Pour gouverner, le jeune centriste pro-européen qui a remporté la présidentielle avec 66% des voix face à l'extrême droite a besoin d'une majorité claire à l'Assemblée: les députés doivent en effet voter la confiance au nouveau Premier ministre et au gouvernement formé dans la foulée des élections.
Emmanuel Macron, qui a connu une ascension fulgurante alors qu'il était encore inconnu il y a trois ans, fait le pari que les Français lui donneront une majorité, comme ils l'ont toujours fait avec un nouveau chef d'État. "Cette majorité de changement, c'est ce à quoi le pays aspire et c'est ce qu'il mérite", a-t-il assuré dimanche soir.
Pour Jérôme Sainte-Marie, de l'institut Polling Vox, Emmanuel Macron a "un atout": "Il est compatible avec une partie de la gauche et une partie de la droite". Cela peut cependant "poser un risque de contradictions insurmontables", selon le politologue Philippe Braud.
Selon un sondage, le jeune mouvement En Marche! de M. Macron, créé en avril 2016, recueillerait entre 24-26% au premier tour des législatives, devant la droite Les Républicains (22%), le Front national (21-22%), la gauche radicale (13%-15%) et le parti socialiste (8-9%).
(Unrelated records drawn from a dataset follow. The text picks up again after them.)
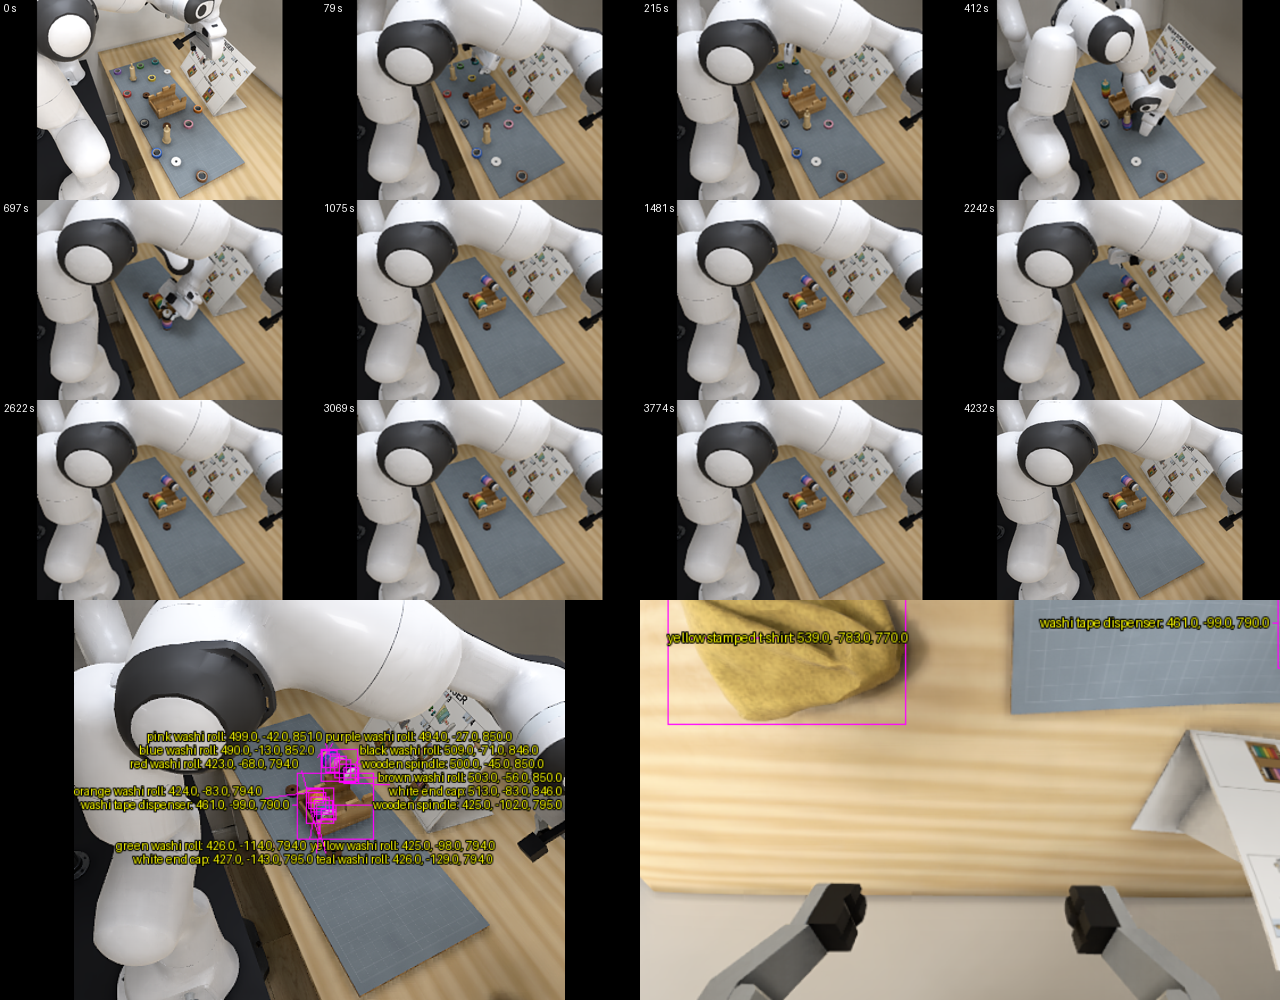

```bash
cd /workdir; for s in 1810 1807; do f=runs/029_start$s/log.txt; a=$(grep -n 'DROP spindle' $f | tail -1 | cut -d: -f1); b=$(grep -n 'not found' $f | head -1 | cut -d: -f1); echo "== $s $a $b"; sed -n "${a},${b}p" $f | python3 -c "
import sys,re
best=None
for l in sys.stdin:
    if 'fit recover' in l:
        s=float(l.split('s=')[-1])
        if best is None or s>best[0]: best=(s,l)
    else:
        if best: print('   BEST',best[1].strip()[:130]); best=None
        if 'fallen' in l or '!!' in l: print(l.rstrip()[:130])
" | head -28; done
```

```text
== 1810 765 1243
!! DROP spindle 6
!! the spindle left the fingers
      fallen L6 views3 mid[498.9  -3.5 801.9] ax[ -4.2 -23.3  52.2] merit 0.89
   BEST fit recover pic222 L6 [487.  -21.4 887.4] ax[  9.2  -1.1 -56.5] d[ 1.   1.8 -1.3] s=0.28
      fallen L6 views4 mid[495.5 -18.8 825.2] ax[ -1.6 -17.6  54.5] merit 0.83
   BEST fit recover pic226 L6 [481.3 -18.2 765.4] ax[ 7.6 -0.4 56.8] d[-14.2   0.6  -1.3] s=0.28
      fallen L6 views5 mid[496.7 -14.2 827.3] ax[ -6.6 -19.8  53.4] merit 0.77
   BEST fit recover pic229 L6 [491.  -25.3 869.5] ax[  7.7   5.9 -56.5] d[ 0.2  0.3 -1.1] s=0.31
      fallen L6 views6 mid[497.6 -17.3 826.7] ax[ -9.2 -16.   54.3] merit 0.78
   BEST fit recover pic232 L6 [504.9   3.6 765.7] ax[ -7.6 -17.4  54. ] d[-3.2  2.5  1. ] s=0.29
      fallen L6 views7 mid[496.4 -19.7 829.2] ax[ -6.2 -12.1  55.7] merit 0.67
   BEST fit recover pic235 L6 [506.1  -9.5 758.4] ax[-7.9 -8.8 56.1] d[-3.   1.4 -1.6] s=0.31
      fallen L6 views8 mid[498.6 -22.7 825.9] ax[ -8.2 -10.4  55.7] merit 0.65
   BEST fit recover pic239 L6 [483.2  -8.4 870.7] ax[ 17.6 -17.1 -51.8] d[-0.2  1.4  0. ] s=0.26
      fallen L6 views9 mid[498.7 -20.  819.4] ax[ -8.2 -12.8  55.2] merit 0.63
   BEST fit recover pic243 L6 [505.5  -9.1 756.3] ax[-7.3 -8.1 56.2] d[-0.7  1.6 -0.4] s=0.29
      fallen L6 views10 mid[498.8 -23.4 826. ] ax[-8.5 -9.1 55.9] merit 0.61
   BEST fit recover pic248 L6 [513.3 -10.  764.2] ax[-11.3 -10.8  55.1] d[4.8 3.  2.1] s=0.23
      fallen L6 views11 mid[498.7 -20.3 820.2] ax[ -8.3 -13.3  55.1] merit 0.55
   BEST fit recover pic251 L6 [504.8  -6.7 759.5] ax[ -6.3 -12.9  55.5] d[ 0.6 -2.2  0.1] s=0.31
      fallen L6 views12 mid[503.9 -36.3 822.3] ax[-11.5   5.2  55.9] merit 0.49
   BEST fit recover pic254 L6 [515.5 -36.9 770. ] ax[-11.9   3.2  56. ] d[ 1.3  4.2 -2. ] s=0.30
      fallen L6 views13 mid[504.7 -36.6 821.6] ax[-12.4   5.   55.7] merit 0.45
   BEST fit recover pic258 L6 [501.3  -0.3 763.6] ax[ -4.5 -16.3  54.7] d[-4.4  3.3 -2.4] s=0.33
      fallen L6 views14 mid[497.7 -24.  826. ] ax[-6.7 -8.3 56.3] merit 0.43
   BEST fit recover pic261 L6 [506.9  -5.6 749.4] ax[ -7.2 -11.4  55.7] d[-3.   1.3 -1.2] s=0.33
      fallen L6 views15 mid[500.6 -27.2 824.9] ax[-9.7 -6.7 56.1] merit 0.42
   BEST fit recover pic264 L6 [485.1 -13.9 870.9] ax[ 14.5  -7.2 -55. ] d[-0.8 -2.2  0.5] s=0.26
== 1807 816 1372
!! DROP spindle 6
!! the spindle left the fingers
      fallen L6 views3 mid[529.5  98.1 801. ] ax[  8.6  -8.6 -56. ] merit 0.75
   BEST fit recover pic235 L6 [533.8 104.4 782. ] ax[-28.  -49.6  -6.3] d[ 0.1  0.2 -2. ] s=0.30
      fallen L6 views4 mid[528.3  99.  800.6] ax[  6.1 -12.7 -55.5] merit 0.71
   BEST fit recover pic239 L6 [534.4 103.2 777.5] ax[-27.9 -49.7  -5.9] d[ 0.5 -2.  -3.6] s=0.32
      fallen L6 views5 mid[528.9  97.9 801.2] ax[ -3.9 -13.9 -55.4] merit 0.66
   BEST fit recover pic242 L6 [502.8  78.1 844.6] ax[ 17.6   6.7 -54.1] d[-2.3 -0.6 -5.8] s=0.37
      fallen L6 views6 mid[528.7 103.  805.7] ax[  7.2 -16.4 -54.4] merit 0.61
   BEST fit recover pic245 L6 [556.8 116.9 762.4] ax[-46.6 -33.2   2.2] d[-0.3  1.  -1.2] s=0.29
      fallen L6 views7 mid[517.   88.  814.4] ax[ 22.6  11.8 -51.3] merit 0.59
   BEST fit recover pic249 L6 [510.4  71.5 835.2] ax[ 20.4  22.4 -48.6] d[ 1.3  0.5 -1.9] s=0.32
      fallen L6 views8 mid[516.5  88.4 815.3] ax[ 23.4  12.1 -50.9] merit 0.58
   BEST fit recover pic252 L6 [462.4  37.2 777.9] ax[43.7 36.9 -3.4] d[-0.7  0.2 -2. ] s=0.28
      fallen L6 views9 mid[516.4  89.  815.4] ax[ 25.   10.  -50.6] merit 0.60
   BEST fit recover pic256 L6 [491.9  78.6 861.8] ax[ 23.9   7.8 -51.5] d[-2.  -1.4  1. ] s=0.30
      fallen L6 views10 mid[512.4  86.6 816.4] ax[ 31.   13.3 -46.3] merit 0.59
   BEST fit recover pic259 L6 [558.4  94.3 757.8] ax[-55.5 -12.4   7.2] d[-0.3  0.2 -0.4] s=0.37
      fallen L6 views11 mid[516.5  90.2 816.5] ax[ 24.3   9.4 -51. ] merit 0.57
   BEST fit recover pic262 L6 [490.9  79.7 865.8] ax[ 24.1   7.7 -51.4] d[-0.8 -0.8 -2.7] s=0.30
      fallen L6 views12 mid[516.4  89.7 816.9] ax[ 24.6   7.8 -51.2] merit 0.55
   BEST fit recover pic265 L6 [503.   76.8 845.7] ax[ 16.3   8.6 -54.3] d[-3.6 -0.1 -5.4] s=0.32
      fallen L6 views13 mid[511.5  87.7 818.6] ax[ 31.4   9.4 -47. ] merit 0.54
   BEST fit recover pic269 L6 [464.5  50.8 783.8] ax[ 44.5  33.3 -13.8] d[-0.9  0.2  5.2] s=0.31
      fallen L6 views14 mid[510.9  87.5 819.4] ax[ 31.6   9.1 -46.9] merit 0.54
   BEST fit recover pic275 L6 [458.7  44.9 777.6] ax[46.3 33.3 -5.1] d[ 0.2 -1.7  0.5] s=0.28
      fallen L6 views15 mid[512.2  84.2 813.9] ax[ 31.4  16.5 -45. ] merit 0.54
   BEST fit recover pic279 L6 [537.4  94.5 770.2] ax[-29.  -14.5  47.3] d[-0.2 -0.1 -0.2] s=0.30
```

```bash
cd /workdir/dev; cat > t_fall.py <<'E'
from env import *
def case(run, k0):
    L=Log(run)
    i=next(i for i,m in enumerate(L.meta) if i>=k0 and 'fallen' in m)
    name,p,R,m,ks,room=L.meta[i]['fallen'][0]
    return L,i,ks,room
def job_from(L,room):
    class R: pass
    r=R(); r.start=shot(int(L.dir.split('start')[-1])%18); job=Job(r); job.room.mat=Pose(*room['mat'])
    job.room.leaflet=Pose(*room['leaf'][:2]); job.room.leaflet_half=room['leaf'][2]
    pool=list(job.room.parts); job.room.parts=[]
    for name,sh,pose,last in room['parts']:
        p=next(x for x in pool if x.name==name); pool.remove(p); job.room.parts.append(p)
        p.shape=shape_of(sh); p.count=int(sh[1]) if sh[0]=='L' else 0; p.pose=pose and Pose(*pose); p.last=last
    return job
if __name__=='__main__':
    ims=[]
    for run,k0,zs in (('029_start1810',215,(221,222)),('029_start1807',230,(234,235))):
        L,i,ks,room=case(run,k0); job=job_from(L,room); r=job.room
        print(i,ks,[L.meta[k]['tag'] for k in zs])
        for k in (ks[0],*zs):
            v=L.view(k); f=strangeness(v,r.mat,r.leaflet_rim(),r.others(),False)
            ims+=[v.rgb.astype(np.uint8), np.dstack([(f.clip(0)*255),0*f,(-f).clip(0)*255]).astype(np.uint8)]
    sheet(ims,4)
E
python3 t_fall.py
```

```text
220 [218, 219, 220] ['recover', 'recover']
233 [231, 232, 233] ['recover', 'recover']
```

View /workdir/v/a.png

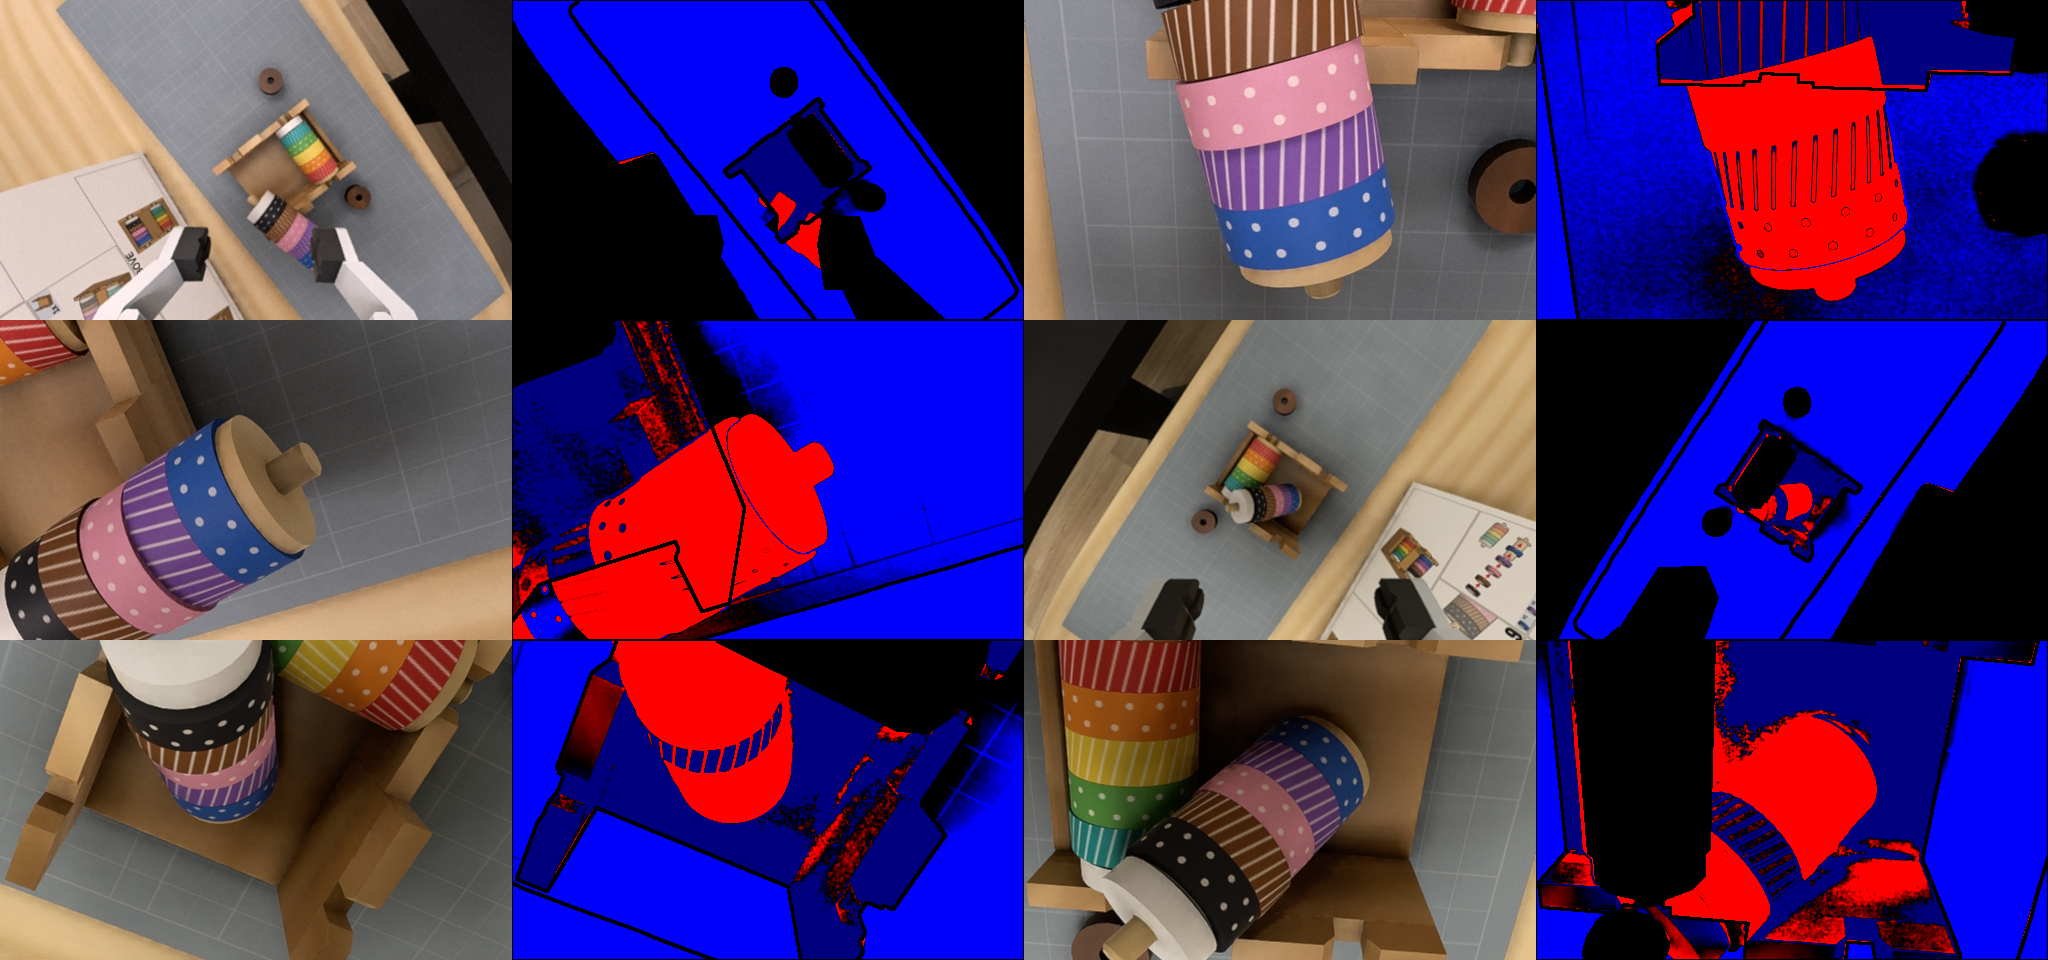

Mais toute projection est périlleuse, du fait de la recomposition politique en cours, des ralliements possibles jusqu'à la date limite de dépôt des candidatures le 19 mai, des jeux d'alliance et du mode de scrutin qui permet à plus de deux candidats d'être qualifiés au second tour s'ils ont obtenu suffisamment de suffrages au premier, à la différence de la présidentielle.
Le nouveau président a promis de dévoiler "en tout début de semaine" ses candidats dans les 577 circonscriptions françaises, promettant qu'ils seront pour moitié des nouveaux venus en politique, issus de la société civile.
Outre l'accord avec le vétéran centriste François Bayrou, il tente de débaucher des personnalités socialistes ou de droite, qui se présenteraient sous l'étiquette "majorité présidentielle".
La composition du gouvernement intérimaire, qui doit être annoncée après son investiture, influencera aussi les électeurs pour ce scrutin souvent qualifié de "troisième tour" décisif de la présidentielle.
"Battus mais pas morts"
La déroute de la droite et du parti socialiste, éliminés au premier tour de la présidentielle, n'augure pas forcément de la défaite de leurs élus, enracinés localement.
Notamment à droite: le politologue Philippe Braud analyse la défaite à la présidentielle surtout comme un "échec personnel" pour le conservateur François Fillon, arrivé en troisième position après son inculpation pour "détournement de fonds publics" dans une affaire d'emplois présumés fictifs.
Les Républicains espèrent donc obtenir une majorité aux législatives, imposer une cohabitation et obliger le président à désigner un Premier ministre de leur camp. "Macron est un colosse aux pieds d'argile, élu sans envie ni enthousiasme", juge le vice-président des Républicains Laurent Wauquiez. "On est battus mais pas morts".
Mais en cas de mauvais score, les divisions entre ceux qui se disent prêts à soutenir une coalition et ceux qui y sont hostiles risquent cependant de devenir irréconciliables, notent plusieurs journaux français lundi.
De son côté, l'extrême droite espère s'installer solidement dans le paysage politique, avec la dynamique de la présidentielle qui a permis à Marine Le Pen d'obtenir 10,6 millions de voix au second tour, son meilleur résultat jamais enregistré.
Le Front national se voit déjà comme "le premier parti d'opposition", mais rien ne permet de dire s'il pourra obtenir assez de sièges à l'Assemblée, le mode de scrutin majoritaire à deux tours lui restant défavorable. Il ne compte actuellement que deux députés.
Fort de ses sept millions de voix au premier tour, le tribun de la gauche radicale Jean-Luc Mélenchon souhaite lui aussi transformer l'essai, mais sa difficulté à conclure des alliances, avec les communistes ou les écologistes, pourrait lui coûter des sièges.
"Si de nombreux députés dans la mouvance de Jean-Luc Mélenchon sont élus, on pourrait avoir une chambre ingouvernable", prévient toutefois Philippe Braud.
Laminé le 23 avril dernier, le parti socialiste reste dans la division: Benoît Hamon (6,35% des voix au premier tour) veut présenter des candidatures communes avec la gauche radicale, l'ancien Premier ministre Manuel Valls veut peser dans la majorité présidentielle.